Do NOT make your resume a novel
(no matter how much experience you have)…
Any technical resume over 3 pages is not being read. Do NOT make your resume overly detailed. Especially in technology, most of the languages or systems you used 6 years ago may not be relevant to the current tech landscape. Technology is constantly evolving and those who work in the field need to do the same, and more importantly, show that evolution. This is directed towards those who would be considered senior in their career, of course, but you should not have to list every technology you’ve worked with since the beginning of your career. Instead, focus on those projects that are current, relevant, or that you’ve acquired on your own time (through mentorship, side projects, etc.).

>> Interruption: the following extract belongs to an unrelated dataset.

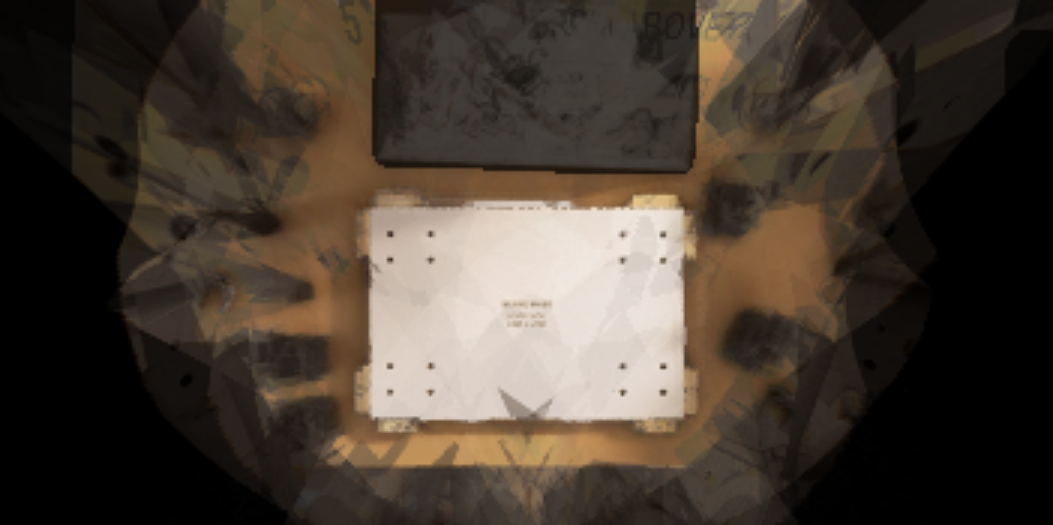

When you are targeting a specific role, if the posting calls for a requirement you possess, but most other roles don’t- make sure to put the skill on the resume for that role and move on. For example, if you are a Microsoft Web Developer, your C# experience should be applicable for 98% of the roles you are applying for. That VB.NET experience from 5 or 6 years ago may only be applicable for one posting. Additionally, if you have 4 years of JAVA and 3 years of C#, but want to work in a JAVA environment, tailor your resumes appropriately and apply for those positions. Most hiring managers will pass on those who ‘walk the line’, because it shows some experience in a couple of things, rather an expertise in one or two things. You should NOT just have one copy of your resume, there should be a couple variations.
Do NOT get in your own way through your interview process…
Phone screens are sometimes a necessary evil. While the industry is moving heavily towards first-round in-person interviews, there are still some companies, hiring managers, etc. that conduct phone screens as the initial point of contact. With this being the case, there are certain assumptions you should NOT be making. Within technology, there is a misconception that the recruiter or HR representative conducting the phone call may not be technical or may not really know how to ‘screen’ you. However, more and more technical positions call for someone to interface with people in the company, both who are technical and non-technical. These screens can be a great way to show your diversity and ability to work with different internal constituents. When speaking on the phone with a hiring manager, some assume there is no room for fault or difference. Make sure to conduct the interview in a conversational way, if they ask you a ‘how to’ question, and you get the feeling that isn’t what they are looking for, clarify it with them! Do NOT assume that there are only black and white, yes or no answers.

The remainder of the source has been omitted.